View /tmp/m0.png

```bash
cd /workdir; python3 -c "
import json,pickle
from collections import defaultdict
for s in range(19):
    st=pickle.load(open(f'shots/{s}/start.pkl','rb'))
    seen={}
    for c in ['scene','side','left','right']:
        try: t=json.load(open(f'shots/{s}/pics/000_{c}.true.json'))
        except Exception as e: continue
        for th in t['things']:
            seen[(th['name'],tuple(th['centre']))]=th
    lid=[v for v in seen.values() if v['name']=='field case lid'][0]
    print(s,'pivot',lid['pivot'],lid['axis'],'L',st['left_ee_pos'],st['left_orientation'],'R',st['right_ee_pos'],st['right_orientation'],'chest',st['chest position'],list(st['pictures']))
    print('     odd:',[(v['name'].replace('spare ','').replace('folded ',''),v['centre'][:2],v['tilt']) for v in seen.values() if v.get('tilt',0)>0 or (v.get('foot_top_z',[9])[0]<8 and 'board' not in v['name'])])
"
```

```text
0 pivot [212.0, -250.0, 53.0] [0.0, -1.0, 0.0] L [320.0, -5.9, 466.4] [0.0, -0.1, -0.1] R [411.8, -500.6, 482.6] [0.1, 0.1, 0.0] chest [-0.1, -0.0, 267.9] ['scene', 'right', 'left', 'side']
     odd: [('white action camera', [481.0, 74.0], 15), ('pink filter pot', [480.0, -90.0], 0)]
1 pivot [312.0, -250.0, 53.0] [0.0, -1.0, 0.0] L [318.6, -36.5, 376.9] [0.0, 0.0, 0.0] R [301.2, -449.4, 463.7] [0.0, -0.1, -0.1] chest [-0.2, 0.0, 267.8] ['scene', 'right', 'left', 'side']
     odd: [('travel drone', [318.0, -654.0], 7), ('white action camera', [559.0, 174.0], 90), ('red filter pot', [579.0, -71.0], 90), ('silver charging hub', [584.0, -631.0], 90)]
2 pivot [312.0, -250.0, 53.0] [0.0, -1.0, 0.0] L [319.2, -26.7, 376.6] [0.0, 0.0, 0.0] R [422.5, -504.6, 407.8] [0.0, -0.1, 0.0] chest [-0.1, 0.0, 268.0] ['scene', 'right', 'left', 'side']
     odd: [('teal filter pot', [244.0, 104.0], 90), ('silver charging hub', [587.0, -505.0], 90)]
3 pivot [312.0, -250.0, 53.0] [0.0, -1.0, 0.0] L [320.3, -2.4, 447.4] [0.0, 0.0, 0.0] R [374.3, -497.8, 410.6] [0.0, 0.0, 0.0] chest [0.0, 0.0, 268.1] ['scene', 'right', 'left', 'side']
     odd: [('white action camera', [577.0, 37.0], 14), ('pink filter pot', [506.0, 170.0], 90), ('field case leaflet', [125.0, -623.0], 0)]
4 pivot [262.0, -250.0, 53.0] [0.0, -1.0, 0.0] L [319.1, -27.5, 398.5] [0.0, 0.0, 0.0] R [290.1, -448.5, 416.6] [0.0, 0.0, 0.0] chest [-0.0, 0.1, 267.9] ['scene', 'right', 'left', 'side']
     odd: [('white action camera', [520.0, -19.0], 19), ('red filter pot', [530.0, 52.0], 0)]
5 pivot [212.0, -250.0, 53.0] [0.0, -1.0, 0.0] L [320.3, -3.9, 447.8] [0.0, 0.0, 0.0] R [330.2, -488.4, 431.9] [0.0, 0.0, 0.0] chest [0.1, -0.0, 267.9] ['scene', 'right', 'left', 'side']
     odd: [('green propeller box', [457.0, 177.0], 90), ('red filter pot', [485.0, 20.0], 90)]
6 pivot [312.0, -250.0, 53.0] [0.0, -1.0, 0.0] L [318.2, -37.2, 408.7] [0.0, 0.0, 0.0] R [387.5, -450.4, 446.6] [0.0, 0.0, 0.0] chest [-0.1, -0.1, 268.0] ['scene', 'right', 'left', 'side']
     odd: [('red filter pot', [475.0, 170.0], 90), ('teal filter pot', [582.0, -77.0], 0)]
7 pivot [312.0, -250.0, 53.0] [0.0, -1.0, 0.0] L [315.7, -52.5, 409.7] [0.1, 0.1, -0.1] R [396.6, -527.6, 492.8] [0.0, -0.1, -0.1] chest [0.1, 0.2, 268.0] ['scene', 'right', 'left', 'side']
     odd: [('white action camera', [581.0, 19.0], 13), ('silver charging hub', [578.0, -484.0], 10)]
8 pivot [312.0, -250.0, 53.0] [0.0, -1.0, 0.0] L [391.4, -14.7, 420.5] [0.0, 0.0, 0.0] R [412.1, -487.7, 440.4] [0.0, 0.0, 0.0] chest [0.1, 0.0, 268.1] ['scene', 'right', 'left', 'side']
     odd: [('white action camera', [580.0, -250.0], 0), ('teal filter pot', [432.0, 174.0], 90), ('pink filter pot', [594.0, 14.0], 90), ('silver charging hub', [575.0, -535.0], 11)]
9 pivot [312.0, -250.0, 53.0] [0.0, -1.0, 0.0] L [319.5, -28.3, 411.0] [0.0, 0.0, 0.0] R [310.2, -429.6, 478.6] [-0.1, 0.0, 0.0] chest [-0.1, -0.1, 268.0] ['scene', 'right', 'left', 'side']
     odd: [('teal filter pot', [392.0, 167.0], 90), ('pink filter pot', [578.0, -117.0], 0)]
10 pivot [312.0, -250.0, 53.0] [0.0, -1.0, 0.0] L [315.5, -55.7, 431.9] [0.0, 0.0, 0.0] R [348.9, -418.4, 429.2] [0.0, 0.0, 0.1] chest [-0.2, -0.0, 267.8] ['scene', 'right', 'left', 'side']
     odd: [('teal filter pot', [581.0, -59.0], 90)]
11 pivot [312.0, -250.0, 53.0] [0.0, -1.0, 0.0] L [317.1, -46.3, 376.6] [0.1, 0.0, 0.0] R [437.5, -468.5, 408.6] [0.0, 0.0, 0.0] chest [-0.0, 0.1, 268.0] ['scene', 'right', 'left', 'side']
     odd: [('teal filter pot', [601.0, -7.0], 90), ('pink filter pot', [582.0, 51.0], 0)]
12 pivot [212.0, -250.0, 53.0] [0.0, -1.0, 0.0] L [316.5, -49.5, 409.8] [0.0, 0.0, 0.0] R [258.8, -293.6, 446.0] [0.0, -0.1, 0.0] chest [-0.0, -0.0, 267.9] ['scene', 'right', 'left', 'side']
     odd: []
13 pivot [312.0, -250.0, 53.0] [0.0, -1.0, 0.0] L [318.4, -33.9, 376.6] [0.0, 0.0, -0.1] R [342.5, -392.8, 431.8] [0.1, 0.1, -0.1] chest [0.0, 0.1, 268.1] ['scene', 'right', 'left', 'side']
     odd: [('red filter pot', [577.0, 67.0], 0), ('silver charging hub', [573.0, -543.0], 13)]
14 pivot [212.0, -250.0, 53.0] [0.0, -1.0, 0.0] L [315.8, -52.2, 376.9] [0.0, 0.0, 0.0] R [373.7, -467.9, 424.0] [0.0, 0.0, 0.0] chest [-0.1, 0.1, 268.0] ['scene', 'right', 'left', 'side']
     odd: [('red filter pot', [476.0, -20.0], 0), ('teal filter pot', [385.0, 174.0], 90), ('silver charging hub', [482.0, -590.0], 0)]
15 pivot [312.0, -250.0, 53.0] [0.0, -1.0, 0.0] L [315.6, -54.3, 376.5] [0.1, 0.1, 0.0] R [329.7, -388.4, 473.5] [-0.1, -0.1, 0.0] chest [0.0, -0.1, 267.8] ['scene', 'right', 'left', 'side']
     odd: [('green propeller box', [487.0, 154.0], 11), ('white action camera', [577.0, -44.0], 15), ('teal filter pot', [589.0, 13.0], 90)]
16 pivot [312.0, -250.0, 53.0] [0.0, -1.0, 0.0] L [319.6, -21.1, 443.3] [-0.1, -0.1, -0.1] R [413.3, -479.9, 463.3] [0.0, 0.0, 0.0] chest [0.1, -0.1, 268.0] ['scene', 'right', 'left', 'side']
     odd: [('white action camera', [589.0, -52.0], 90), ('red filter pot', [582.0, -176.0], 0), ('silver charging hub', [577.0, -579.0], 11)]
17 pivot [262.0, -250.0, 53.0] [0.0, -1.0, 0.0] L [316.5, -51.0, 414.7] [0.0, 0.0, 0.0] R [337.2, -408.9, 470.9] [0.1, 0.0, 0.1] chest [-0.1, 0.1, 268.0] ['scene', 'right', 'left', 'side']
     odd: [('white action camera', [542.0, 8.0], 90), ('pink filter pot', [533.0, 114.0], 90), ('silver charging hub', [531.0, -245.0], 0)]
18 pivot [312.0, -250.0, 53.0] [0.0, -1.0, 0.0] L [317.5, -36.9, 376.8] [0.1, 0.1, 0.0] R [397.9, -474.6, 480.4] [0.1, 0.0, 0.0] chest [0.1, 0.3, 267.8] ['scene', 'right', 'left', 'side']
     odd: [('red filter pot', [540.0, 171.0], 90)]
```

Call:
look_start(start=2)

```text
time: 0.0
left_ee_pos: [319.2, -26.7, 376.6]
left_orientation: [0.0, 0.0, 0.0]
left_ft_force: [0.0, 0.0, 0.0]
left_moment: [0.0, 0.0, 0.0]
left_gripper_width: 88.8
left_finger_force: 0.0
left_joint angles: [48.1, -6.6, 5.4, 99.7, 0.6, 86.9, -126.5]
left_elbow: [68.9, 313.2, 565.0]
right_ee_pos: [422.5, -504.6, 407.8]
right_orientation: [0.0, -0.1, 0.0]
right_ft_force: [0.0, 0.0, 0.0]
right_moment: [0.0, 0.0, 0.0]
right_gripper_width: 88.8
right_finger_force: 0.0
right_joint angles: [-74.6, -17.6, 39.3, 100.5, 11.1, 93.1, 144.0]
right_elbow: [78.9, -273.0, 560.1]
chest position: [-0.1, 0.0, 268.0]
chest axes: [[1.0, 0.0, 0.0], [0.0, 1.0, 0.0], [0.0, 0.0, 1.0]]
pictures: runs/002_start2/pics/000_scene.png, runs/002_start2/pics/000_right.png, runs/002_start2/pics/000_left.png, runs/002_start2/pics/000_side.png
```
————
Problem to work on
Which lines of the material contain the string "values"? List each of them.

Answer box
    lid=[v for v in seen.values() if v['name']=='field case lid'][0]
    print('     odd:',[(v['name'].replace('spare ','').replace('folded ',''),v['centre'][:2],v['tilt']) for v in seen.values() if v.get('tilt',0)>0 or (v.get('foot_top_z',[9])[0]<8 and 'board' not in v['name'])])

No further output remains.